If CQFF ever sought (among its unspoken aims) to fill the hole in the soul of its career-driven audience and to turn San Jose into a cultural hotspot, those goals have been superseded by the festival’s skill and focus in finding its sweet spots: honoring and celebrating iconoclastic filmmakers and directors, and spotlighting the intersection of film and technology. Here’s how the 25th festival, running Feb. 24–Mar. 8, hits its niche:
It’s a Maverick, Maverick World: An enticing array of artists from L.A. and elsewhere confide the secrets of their success via tribute nights and onstage interviews. Writer-directors John Boorman (with his latest, Queen and Country, Feb. 26) and Lawrence Kasdan (Feb. 28), who will no doubt be peppered with questions about his new Star Wars screenplays, head the parade, followed by crime novelist Dennis Lehane (Feb. 28) and actress Rosario Dawson (Feb. 28). Producer and one-time studio head Mike Medavoy (Mar. 8) can be expected to diplomatically slag the current state of Hollywood affairs while inspiring attendees to pursue their individual voices and visions.
(Over)achievers of the World Unite: The Valley is full of single-minded, highly motivated immigrants and expatriates from India, China and elsewhere. They are sure to see themselves—or their children—in Miss India America (one of an incredible 91 world, North American or U.S. premieres, screening Feb. 27, Mar. 1 and 5), a colorful comedy about a too-perfect high school valedictorian whose planned-within-a-millimeter future starts to crumble the instant she sheds her cap and gown. This less-than-likable lass (played by Tiya Sircar) enters a beauty contest (don’t ask why) where comic antics ensue and she learns humanizing life lessons. L.A.-based, British-born director and co-writer Ravi Kapoor affectionately skewers the lifestyles of well-off Indian-Americans, who seem to have assimilated quite nicely into another valley (San Fernando).
Corporate Retreat: Another world premiere, Thomas Miller’s feature-length sports documentary, One Day in April (Feb. 28, Mar. 2 and 4), relies on style over substance in tracing the paths of four favored relay teams (two men and two women’s) to the annual Little 500 bicycle race in Bloomington, Indiana. Miller ignores the class dynamics that propelled Breaking Away, the 1979 Best Picture winner set against the backdrop of the race, or any context other than individual determination in the service of team success. An excellent choice for middle managers or above seeking an activity to launch this year’s team-building campaign.
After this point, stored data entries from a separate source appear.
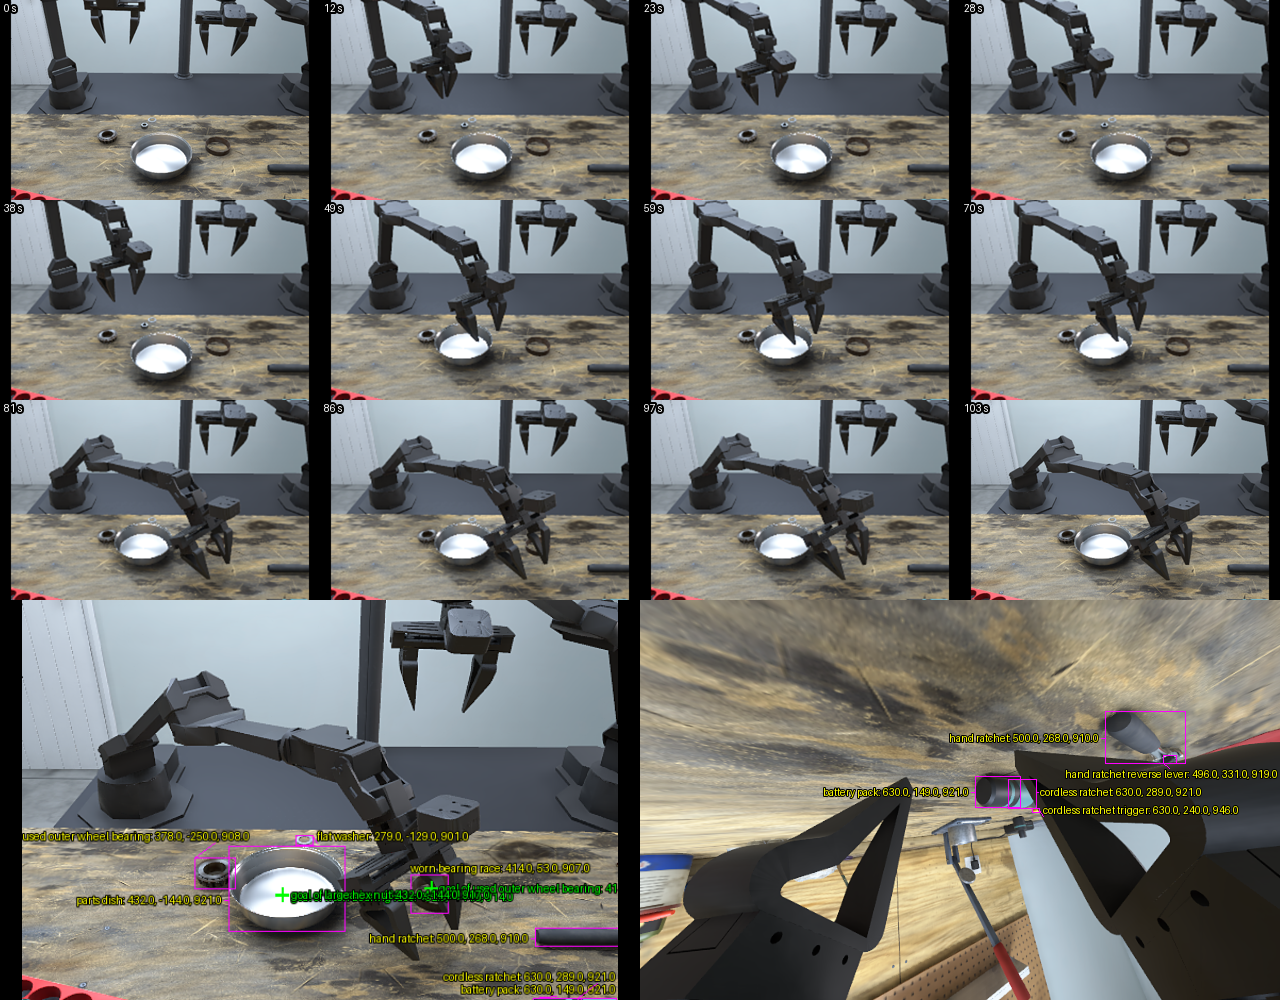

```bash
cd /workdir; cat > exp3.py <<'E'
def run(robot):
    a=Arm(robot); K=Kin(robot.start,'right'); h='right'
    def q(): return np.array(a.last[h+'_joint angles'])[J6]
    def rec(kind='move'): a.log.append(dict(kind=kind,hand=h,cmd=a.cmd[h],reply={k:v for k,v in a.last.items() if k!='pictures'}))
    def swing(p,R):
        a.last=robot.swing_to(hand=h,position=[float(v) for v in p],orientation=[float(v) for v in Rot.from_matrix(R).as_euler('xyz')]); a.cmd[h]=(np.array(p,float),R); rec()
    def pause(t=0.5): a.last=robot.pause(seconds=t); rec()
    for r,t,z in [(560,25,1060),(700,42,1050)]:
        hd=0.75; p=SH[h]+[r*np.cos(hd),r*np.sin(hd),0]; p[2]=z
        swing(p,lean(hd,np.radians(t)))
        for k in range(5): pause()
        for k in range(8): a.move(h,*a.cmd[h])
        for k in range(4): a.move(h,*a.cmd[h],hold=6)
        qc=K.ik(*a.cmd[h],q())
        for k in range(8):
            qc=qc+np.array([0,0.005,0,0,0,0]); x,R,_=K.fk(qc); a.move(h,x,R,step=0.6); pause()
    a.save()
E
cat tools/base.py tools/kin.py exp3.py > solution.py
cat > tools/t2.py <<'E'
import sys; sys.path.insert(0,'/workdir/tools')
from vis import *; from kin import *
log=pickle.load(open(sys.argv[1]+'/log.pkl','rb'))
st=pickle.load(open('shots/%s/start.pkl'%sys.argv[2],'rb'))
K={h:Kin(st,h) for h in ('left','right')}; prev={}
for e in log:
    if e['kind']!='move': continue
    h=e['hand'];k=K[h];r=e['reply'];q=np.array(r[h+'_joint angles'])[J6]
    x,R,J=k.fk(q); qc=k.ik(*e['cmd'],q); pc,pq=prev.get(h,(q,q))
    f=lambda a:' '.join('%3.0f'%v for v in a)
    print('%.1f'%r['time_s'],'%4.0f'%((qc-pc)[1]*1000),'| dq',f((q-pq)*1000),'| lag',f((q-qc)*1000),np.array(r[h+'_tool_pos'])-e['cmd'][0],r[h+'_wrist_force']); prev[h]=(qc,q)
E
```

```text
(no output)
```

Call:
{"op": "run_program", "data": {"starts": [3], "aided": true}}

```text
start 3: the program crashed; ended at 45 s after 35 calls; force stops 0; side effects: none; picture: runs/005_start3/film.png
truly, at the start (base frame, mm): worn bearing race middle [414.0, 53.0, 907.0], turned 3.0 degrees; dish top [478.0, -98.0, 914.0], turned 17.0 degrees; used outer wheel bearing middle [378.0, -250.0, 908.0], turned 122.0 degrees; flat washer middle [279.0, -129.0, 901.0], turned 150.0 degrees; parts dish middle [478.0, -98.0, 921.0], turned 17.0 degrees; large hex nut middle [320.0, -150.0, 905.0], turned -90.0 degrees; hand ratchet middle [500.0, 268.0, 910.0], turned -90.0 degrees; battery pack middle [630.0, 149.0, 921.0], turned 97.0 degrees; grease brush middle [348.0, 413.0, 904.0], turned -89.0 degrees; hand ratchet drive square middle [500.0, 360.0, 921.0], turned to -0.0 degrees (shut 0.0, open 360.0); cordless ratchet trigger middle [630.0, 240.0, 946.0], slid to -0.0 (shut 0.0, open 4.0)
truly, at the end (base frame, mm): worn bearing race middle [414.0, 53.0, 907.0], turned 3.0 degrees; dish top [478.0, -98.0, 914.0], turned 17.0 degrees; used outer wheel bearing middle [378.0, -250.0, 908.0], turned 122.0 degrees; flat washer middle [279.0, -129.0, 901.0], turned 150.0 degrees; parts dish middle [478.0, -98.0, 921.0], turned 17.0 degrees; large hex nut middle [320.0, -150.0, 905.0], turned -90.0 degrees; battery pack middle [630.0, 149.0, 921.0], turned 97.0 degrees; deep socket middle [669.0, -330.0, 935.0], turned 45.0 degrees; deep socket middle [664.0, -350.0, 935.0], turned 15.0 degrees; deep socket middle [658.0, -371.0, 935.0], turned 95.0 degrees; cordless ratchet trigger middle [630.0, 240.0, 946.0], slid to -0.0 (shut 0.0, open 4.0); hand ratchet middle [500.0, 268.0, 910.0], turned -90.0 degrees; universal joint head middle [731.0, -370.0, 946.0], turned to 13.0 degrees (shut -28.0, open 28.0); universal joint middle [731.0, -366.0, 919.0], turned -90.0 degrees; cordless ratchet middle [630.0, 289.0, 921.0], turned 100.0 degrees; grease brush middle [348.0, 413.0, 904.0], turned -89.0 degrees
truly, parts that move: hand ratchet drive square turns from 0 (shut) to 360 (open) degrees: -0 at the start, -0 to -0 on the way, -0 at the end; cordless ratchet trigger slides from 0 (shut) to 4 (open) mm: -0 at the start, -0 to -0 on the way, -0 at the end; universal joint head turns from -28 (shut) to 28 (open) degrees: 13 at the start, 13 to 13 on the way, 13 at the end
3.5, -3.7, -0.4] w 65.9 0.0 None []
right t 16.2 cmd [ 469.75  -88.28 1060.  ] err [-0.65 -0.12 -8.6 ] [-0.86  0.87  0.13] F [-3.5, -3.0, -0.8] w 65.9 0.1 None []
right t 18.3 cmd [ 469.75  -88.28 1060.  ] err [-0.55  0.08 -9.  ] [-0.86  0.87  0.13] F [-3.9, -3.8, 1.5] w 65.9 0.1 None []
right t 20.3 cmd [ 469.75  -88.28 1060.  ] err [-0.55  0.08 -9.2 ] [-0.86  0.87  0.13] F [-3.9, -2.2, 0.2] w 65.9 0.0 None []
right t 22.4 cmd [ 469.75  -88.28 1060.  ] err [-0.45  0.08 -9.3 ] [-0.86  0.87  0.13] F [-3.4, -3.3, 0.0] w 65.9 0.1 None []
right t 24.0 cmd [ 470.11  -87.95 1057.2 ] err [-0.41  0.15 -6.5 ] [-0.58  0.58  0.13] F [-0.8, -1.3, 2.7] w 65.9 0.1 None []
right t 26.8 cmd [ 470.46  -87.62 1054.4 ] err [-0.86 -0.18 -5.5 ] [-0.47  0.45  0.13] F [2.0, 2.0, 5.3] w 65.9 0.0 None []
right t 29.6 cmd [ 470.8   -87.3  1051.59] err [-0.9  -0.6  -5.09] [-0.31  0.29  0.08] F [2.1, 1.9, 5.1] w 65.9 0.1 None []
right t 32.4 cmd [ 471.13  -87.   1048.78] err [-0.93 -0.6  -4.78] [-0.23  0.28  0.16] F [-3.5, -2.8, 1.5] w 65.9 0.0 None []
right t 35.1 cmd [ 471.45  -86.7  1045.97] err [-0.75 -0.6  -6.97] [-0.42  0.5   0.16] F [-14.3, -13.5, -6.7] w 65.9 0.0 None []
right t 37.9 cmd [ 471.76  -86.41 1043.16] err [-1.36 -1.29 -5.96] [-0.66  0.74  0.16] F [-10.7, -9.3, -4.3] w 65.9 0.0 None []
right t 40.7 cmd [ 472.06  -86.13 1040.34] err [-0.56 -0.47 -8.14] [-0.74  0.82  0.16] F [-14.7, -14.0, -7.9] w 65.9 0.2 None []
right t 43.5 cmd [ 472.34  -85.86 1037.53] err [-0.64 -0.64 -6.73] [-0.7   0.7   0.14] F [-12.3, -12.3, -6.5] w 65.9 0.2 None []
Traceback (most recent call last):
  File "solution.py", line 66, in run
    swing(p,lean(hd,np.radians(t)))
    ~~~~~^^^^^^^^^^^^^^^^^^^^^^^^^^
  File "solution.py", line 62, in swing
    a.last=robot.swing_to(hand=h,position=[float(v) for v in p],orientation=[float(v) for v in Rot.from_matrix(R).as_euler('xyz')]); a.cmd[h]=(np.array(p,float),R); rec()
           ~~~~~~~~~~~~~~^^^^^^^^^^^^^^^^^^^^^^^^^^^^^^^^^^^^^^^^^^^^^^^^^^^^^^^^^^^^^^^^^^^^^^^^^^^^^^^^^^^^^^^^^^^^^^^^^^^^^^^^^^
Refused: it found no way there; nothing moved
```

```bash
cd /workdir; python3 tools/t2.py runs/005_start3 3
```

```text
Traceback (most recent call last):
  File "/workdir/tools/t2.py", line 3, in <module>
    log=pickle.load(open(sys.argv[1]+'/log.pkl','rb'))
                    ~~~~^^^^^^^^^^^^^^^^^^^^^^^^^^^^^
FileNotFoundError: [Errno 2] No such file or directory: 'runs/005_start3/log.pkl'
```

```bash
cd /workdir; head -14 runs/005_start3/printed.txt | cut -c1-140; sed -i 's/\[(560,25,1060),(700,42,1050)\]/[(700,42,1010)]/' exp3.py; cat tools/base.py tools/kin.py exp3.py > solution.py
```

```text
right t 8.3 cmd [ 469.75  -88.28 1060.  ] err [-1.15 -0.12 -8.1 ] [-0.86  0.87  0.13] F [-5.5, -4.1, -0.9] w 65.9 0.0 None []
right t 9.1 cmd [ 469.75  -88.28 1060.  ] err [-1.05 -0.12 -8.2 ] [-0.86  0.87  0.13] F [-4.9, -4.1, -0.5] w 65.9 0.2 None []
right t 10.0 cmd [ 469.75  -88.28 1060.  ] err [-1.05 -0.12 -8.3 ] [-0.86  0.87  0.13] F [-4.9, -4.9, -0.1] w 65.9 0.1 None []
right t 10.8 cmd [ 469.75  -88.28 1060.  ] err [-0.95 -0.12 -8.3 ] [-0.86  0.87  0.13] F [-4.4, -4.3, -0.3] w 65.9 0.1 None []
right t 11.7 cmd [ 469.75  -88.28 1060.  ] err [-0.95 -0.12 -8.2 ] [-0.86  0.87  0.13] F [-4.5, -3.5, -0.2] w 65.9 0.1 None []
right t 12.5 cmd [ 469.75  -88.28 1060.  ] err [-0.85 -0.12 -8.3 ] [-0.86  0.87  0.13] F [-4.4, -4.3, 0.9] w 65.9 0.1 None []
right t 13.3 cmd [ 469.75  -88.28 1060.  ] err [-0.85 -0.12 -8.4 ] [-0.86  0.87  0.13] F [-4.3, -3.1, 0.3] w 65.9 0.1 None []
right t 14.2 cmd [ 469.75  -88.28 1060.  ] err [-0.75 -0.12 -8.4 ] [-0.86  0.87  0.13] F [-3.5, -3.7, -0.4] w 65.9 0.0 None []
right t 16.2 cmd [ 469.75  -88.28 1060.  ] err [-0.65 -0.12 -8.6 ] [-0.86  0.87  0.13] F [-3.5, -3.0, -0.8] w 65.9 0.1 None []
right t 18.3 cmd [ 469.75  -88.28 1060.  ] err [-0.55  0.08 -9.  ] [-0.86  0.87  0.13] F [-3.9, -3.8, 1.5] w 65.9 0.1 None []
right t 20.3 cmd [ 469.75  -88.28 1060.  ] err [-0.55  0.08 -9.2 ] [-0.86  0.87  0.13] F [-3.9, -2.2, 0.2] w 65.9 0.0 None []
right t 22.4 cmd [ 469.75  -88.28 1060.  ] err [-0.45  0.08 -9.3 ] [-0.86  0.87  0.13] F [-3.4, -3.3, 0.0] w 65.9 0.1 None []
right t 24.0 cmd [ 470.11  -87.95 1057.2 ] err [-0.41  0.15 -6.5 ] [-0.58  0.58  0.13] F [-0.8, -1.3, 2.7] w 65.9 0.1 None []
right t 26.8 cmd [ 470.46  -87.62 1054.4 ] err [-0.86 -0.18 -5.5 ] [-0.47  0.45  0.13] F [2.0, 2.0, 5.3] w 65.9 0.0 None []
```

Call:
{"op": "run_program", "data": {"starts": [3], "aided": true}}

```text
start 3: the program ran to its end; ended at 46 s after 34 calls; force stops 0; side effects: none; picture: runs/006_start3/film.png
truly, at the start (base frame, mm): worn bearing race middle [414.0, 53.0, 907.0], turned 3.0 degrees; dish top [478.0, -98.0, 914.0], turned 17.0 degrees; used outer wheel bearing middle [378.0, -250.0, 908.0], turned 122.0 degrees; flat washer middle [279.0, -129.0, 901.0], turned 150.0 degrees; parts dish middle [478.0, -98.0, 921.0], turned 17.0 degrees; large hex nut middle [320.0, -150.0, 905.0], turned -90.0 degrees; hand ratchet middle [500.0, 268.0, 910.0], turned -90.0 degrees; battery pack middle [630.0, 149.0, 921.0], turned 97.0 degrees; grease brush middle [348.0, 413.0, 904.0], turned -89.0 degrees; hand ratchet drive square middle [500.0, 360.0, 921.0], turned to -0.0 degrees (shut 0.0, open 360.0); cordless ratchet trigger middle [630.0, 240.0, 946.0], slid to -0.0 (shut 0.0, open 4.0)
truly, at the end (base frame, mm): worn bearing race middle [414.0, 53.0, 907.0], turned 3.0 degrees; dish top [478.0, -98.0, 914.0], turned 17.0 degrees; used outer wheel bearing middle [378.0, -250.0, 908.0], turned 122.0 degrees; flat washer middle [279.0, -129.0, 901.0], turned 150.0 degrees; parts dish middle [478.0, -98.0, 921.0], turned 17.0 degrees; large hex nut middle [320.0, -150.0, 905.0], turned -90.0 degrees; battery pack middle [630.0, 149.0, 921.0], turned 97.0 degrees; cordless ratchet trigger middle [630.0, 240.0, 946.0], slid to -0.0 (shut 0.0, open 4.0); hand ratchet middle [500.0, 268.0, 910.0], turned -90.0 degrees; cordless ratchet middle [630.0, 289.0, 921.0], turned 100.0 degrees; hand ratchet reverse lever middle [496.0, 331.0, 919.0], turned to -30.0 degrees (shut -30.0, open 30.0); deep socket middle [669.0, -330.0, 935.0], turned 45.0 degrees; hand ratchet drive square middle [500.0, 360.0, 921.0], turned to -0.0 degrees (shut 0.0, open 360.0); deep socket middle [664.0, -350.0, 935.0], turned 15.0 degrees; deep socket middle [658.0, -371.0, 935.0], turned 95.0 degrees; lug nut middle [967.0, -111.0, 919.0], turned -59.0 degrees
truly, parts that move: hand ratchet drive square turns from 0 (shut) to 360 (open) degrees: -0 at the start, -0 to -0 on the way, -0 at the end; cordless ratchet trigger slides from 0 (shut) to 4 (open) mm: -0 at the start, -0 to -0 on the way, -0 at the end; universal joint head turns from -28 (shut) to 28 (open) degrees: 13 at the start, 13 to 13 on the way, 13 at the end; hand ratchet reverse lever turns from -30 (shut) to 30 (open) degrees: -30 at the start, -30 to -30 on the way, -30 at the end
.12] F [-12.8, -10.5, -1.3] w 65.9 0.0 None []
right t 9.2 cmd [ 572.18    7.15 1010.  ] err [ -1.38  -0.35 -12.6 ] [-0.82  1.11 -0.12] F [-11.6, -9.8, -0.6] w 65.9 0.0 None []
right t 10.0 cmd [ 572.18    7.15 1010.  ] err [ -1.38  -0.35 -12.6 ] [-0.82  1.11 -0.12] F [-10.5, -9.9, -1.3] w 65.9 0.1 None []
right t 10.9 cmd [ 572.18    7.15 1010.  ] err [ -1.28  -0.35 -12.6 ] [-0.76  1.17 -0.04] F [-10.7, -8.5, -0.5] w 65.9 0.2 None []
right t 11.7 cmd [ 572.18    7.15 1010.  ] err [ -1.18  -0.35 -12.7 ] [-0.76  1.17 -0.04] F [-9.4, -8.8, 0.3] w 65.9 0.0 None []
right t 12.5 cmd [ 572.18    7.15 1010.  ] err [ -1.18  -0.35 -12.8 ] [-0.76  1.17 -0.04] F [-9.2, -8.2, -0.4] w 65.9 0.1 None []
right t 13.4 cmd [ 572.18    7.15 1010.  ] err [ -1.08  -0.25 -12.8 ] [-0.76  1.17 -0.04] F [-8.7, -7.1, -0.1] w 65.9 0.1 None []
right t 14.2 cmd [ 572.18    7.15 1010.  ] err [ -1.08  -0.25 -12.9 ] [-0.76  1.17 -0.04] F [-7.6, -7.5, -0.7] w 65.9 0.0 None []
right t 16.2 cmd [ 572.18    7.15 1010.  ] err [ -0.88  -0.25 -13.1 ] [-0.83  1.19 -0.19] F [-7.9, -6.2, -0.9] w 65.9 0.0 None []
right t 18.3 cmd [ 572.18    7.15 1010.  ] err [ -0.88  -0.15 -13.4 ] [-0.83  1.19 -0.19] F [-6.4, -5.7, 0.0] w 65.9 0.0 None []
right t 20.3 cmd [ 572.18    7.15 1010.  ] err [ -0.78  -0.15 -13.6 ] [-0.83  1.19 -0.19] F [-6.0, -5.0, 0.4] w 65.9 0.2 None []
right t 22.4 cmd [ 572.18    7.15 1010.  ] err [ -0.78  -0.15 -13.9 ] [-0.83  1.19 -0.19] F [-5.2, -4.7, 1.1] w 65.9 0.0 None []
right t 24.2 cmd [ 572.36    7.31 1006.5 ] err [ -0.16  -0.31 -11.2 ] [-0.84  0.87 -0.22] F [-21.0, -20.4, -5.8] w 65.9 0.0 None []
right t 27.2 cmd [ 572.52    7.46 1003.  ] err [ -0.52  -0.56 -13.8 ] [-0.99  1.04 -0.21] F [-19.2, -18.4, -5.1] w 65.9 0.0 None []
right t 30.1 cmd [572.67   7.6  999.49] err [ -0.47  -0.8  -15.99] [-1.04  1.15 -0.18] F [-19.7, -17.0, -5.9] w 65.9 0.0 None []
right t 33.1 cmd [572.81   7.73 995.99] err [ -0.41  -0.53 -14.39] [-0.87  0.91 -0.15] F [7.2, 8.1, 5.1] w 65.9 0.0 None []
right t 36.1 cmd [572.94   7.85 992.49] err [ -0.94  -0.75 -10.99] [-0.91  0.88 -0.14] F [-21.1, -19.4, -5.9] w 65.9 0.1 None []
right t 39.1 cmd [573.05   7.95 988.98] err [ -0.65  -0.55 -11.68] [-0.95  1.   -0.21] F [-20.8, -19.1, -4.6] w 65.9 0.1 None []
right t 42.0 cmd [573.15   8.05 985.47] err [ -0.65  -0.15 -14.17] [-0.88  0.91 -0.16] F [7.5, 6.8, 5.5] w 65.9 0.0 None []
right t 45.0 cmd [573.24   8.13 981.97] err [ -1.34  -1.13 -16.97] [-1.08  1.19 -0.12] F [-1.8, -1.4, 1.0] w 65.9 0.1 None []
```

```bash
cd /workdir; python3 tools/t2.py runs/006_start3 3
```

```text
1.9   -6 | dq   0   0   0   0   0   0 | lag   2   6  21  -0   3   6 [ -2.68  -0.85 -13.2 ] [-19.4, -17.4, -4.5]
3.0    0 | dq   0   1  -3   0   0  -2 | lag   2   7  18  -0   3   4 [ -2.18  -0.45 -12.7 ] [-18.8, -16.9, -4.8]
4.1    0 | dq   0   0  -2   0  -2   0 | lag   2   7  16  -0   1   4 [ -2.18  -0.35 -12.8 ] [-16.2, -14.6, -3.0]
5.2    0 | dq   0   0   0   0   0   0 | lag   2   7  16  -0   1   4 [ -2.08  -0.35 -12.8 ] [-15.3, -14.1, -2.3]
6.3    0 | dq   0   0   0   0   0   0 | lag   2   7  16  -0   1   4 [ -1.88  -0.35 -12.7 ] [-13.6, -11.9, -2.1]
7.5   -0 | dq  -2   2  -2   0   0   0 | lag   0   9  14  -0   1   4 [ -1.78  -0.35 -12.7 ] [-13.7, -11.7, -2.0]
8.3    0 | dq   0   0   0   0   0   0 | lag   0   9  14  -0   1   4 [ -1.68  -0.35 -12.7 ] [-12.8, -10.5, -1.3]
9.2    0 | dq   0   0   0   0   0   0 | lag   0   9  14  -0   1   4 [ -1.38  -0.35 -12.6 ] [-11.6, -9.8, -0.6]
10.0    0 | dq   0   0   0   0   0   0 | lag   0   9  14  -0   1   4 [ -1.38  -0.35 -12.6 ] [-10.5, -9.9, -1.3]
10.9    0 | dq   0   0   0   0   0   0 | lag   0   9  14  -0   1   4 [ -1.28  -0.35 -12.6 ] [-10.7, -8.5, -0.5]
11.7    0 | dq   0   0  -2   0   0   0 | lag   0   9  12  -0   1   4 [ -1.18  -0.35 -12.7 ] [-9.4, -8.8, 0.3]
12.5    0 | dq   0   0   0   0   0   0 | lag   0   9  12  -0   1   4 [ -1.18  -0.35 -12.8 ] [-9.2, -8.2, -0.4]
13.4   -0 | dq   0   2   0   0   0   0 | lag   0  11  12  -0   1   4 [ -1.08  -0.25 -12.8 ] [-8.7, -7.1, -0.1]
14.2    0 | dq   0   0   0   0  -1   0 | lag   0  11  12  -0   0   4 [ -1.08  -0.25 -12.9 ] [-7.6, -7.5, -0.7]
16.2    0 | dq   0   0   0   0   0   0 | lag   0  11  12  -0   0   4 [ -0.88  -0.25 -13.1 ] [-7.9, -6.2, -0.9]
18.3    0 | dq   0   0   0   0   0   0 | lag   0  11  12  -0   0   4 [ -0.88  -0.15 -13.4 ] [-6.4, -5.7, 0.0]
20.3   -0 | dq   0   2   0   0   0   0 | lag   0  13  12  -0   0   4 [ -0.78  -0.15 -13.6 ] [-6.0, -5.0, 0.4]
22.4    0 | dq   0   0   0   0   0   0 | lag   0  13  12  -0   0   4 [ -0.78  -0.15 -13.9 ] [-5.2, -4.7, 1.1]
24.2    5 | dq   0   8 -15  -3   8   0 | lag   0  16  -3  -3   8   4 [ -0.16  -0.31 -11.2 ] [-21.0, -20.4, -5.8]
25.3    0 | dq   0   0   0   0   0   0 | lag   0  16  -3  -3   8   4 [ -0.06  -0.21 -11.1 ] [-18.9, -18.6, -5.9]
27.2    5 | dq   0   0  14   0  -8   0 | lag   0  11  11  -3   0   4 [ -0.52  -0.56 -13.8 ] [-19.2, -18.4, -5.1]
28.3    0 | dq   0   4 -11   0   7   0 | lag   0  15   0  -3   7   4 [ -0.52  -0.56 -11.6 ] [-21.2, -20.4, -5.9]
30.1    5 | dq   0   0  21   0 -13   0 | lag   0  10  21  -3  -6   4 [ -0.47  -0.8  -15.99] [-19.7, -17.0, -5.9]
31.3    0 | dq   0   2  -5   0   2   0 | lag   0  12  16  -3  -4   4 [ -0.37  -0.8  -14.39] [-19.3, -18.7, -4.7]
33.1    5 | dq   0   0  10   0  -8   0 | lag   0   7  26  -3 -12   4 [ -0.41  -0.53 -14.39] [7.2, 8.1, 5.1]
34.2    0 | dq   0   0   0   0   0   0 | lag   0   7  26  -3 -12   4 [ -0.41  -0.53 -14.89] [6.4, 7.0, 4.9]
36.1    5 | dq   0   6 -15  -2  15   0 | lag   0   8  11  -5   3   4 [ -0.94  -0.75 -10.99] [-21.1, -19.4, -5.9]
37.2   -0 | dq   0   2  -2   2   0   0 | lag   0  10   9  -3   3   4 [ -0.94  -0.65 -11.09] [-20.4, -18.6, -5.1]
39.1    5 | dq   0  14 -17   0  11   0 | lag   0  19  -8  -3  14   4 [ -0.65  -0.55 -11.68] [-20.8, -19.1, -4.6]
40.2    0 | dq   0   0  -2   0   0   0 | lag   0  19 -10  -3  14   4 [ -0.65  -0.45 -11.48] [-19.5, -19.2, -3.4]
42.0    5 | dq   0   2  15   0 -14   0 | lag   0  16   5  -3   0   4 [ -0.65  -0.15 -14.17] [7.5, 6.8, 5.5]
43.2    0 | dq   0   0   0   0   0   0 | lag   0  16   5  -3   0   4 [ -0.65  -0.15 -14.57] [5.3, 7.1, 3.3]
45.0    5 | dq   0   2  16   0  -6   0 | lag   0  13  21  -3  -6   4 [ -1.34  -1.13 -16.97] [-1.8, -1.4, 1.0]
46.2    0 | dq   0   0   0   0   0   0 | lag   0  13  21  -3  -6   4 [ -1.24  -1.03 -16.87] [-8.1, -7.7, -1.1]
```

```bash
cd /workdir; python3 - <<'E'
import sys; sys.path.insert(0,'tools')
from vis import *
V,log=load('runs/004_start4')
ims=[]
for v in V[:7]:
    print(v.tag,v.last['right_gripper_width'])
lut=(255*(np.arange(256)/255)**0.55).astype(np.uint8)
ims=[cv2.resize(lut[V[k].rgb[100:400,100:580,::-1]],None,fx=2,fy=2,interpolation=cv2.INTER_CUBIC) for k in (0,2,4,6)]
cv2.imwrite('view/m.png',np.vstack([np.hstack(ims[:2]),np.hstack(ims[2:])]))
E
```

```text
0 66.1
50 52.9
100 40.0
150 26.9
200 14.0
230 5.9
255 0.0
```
Poetry in Motion: My gifted and dear colleague in the field of film criticism, Richard von Busack of Metro Newspapers, will be deservingly honored with the Media Legacy Award on Mar 3. He’s chosen to screen French poet-filmmaker Jean Vigo’s gorgeous and elemental L’Atalante, the immortal tale of a barge captain who brings his new bride into the world of monotonous men’s work. If you’ve never seen the 1934 masterpiece, or know nothing of Vigo’s short life and precious few films, this is the ideal setting.